Entera Bio (ENTX) Q3 2024 earnings summary

Executive summary

• Focused on developing oral peptide therapies for chronic conditions, with lead candidates EB613 for osteoporosis and EB612 for hypoparathyroidism; preparing for a Phase 3 study for EB613 pending FDA endpoint qualification.

• Advanced EB613, the first oral PTH (1-34) tablet for osteoporosis, with new comparative data presented at ASBMR 2024.

• Progressed oral GLP-1/glucagon and GLP-2 tablet programs, with positive PK/PD results and ongoing pre-IND validation; collaboration with OPKO Biologics on oral GLP-2 and OXM programs showed positive preclinical results, with additional data expected in 2024.

• Strengthened clinical and scientific advisory board with global experts.
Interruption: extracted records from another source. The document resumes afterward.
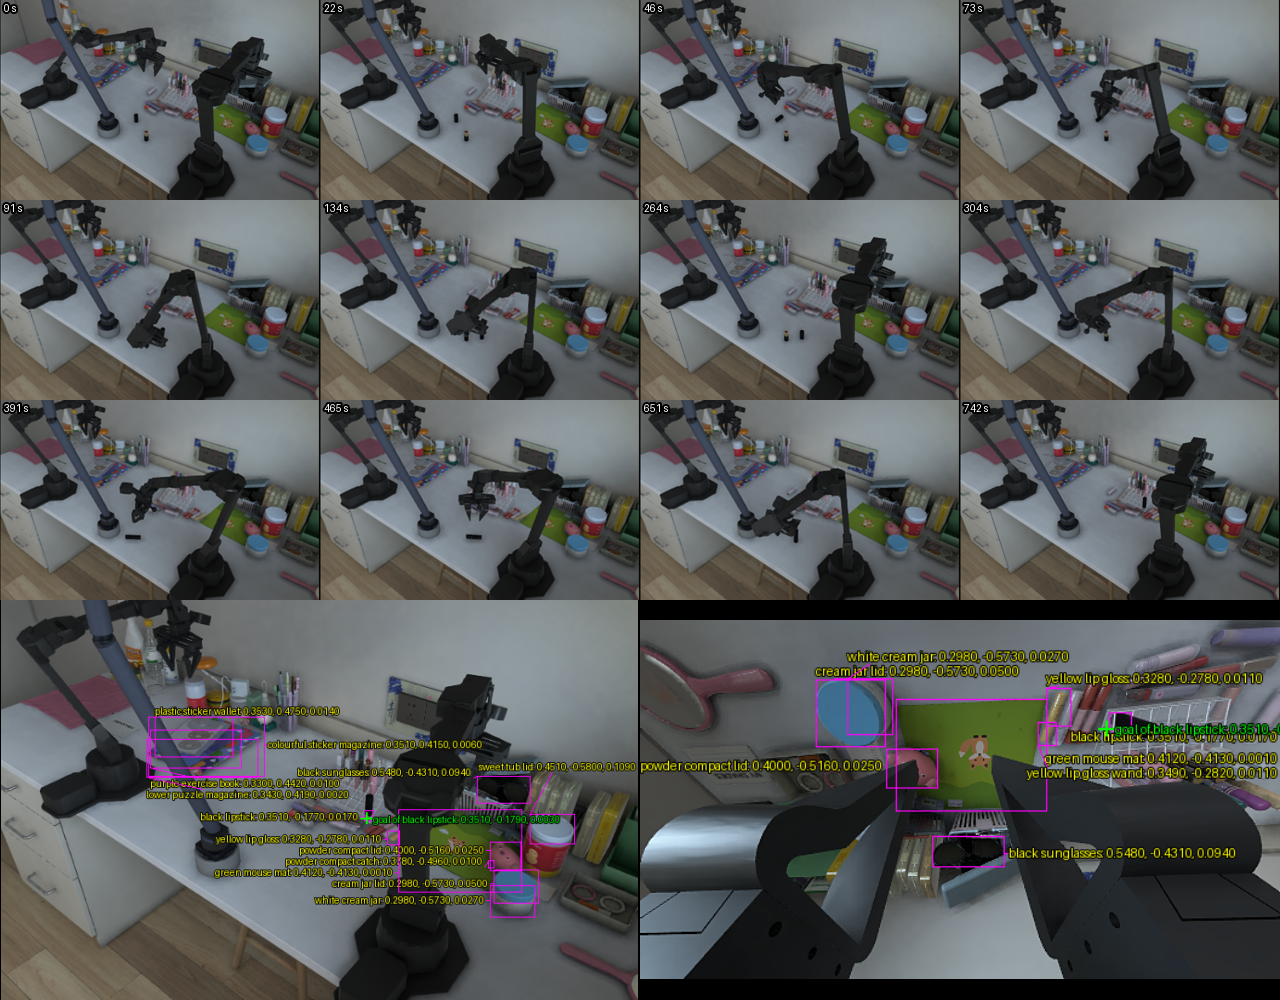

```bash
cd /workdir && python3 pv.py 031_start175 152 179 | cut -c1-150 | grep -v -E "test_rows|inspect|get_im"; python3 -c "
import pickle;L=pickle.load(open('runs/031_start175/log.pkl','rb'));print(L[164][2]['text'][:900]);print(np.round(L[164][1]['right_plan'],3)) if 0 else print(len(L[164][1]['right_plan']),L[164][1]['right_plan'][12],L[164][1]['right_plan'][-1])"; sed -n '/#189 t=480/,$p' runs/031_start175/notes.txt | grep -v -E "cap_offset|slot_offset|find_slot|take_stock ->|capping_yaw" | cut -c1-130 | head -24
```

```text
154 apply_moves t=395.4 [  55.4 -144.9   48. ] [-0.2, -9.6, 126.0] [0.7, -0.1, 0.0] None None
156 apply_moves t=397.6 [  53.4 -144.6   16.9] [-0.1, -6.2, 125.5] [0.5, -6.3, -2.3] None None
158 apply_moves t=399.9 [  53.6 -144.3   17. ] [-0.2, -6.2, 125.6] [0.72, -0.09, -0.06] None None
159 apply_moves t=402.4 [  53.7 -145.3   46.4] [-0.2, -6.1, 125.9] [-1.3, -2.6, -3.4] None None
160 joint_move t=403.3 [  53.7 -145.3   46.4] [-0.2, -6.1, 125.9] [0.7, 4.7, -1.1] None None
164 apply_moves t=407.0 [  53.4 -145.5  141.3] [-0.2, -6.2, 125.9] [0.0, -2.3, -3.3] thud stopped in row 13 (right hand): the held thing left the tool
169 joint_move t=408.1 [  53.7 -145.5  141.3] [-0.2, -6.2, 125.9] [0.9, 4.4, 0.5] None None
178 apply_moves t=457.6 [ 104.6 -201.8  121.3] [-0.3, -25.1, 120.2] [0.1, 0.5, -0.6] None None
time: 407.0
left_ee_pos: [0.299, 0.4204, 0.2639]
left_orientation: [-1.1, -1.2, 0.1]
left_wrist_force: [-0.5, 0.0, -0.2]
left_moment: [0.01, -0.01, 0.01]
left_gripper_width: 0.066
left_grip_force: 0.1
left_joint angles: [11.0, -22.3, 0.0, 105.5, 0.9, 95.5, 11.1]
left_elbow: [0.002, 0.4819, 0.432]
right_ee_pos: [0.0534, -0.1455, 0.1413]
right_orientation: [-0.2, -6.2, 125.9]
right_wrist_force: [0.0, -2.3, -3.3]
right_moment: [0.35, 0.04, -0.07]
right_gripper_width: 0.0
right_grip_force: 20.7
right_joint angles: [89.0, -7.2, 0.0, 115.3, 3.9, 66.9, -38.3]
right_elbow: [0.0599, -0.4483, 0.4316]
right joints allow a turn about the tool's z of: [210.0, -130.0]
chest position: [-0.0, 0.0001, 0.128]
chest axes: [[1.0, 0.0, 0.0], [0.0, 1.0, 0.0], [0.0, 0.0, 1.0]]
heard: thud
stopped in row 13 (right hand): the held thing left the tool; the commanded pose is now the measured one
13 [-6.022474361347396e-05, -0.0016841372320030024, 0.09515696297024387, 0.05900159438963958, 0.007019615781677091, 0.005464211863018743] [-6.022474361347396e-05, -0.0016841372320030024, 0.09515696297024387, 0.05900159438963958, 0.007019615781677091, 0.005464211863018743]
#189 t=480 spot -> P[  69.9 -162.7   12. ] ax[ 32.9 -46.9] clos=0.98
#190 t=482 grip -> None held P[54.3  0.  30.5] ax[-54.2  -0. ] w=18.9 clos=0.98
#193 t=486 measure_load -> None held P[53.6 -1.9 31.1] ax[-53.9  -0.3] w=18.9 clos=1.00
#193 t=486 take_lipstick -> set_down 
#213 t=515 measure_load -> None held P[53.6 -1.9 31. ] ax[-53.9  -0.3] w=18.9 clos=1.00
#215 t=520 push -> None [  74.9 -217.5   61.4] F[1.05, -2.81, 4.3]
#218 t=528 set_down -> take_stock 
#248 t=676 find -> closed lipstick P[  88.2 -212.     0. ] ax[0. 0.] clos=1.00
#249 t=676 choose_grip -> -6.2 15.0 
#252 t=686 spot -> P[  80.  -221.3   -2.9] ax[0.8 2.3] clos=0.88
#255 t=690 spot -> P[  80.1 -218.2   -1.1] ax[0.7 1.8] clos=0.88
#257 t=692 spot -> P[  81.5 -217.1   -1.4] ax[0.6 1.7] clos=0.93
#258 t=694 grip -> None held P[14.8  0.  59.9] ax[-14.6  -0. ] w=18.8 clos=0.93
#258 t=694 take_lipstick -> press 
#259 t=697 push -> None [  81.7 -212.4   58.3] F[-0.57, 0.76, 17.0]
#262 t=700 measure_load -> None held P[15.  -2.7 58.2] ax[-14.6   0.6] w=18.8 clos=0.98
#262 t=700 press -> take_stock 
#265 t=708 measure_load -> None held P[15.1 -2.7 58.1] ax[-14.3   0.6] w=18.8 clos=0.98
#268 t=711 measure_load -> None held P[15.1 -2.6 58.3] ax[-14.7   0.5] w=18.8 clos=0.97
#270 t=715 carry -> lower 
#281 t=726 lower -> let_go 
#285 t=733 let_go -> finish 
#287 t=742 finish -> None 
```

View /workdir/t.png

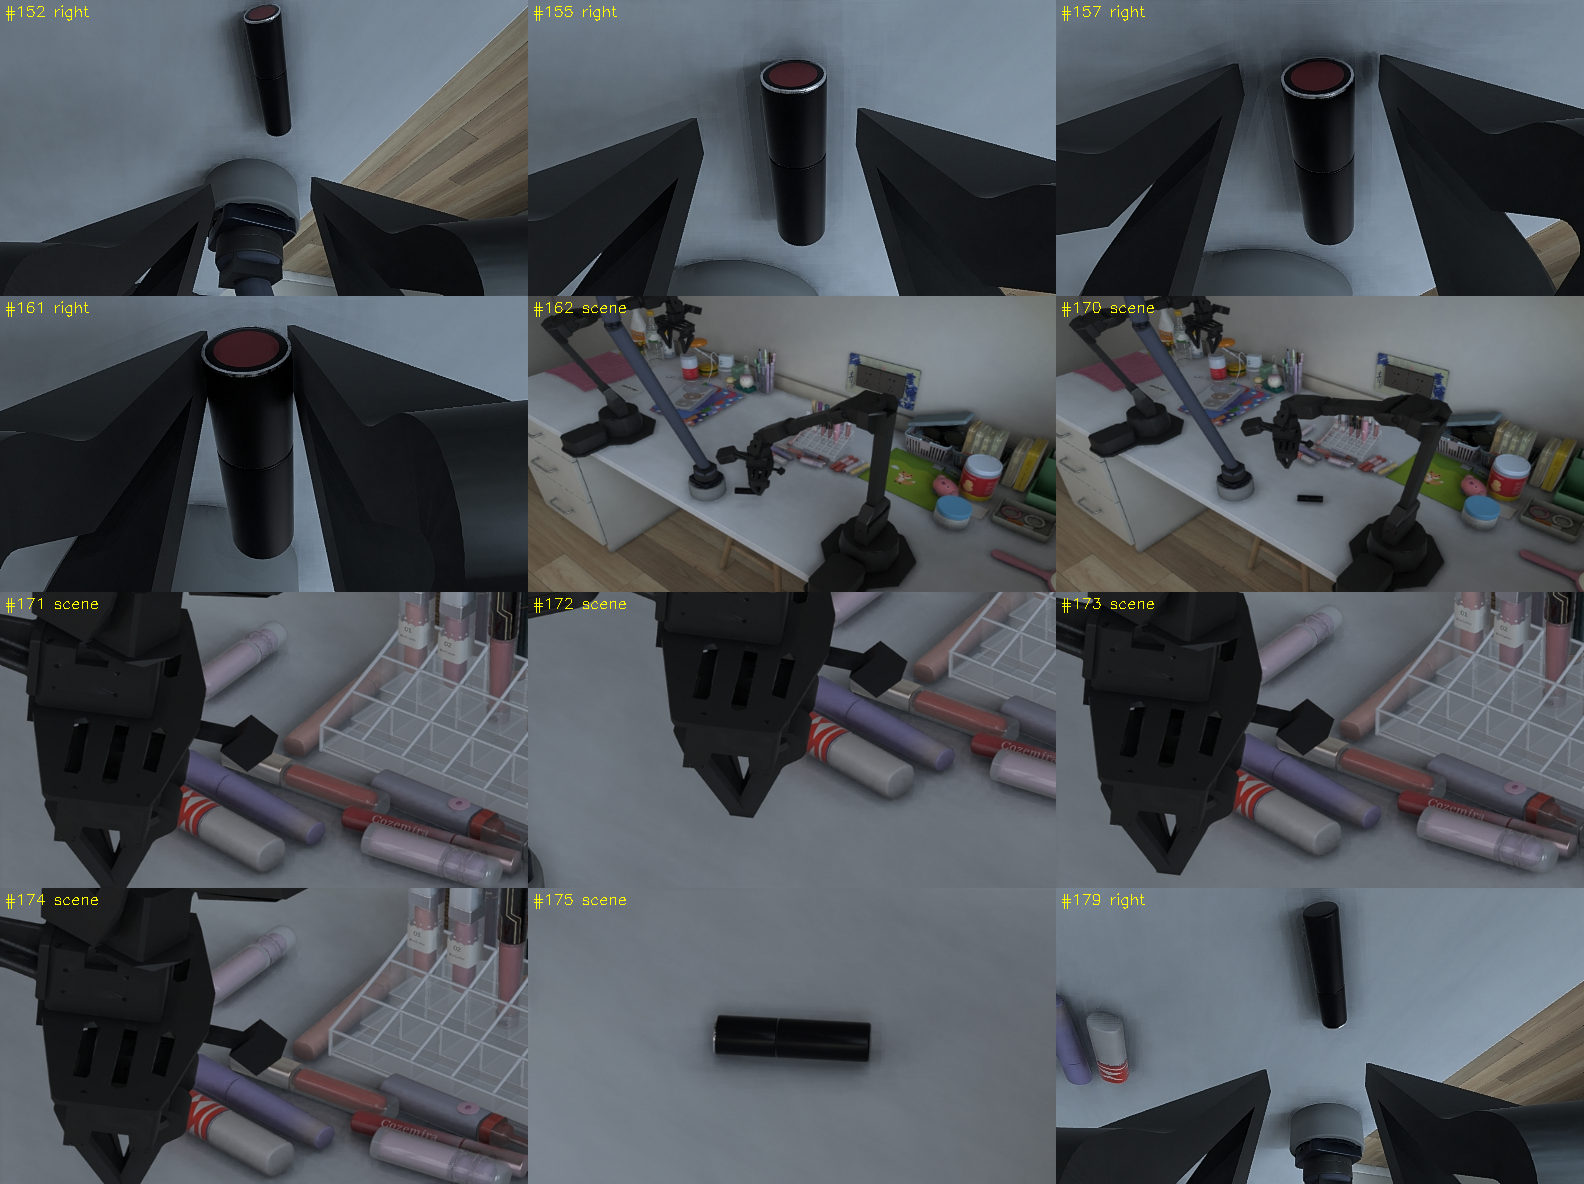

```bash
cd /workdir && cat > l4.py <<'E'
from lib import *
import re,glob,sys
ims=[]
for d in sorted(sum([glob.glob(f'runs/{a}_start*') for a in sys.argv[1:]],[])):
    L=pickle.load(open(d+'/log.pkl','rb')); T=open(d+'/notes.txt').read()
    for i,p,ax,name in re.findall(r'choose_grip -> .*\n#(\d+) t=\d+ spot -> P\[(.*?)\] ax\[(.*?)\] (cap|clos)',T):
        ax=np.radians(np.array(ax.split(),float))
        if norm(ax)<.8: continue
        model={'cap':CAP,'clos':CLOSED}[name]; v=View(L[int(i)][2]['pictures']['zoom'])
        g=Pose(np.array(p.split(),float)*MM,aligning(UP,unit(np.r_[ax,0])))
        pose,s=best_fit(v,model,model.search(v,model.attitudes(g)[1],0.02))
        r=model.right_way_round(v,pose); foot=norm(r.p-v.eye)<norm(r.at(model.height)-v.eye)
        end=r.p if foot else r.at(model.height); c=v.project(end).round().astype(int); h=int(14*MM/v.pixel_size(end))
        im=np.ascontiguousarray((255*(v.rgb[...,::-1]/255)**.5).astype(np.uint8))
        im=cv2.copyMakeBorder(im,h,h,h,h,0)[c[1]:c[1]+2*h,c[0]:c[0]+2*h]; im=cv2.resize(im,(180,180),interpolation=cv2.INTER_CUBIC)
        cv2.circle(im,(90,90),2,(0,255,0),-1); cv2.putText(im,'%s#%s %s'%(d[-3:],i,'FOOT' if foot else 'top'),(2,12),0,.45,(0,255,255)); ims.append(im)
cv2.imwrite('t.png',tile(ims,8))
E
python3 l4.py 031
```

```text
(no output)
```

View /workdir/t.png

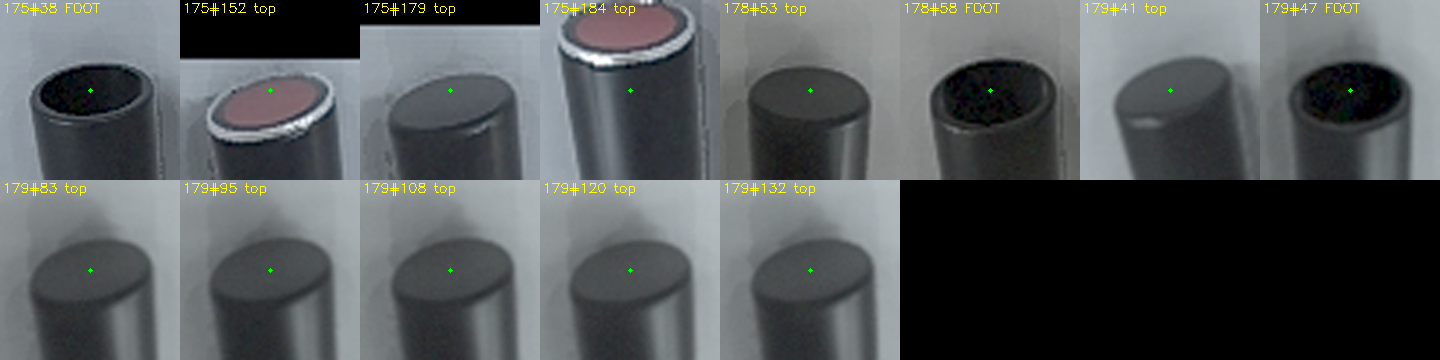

• No material impact from ongoing Middle East conflicts, though risks remain due to regional instability.

Financial highlights

• Revenue for the nine months ended September 30, 2024 was $99,000, all from a research services agreement; no product sales revenue.

• Net loss for the nine months ended September 30, 2024 was $7.2 million, compared to $6.9 million in the prior year period.

• Net loss for Q3 2024 was $3.0 million ($0.08 per share), compared to $2.4 million ($0.08 per share) in Q3 2023.

• Cash and cash equivalents as of September 30, 2024 were $6.9 million, expected to fund operations into Q3 2025.

• Accumulated deficit reached $111.6 million as of September 30, 2024.

Outlook and guidance

• Current cash is expected to fund operations into Q3 2025, covering ongoing R&D, regulatory expenses, and collaborative research.

• Additional funding will be required to initiate the Phase 3 study for EB613; delays or inability to secure funding could impact development timelines.

• Anticipates FDA's decision on SABRE regulatory endpoint for osteoporosis drugs in January 2025, which could impact EB613's phase 3 pathway.

• Plans to present further data on oral OXM and advance multiple programs into clinical phases by 2025.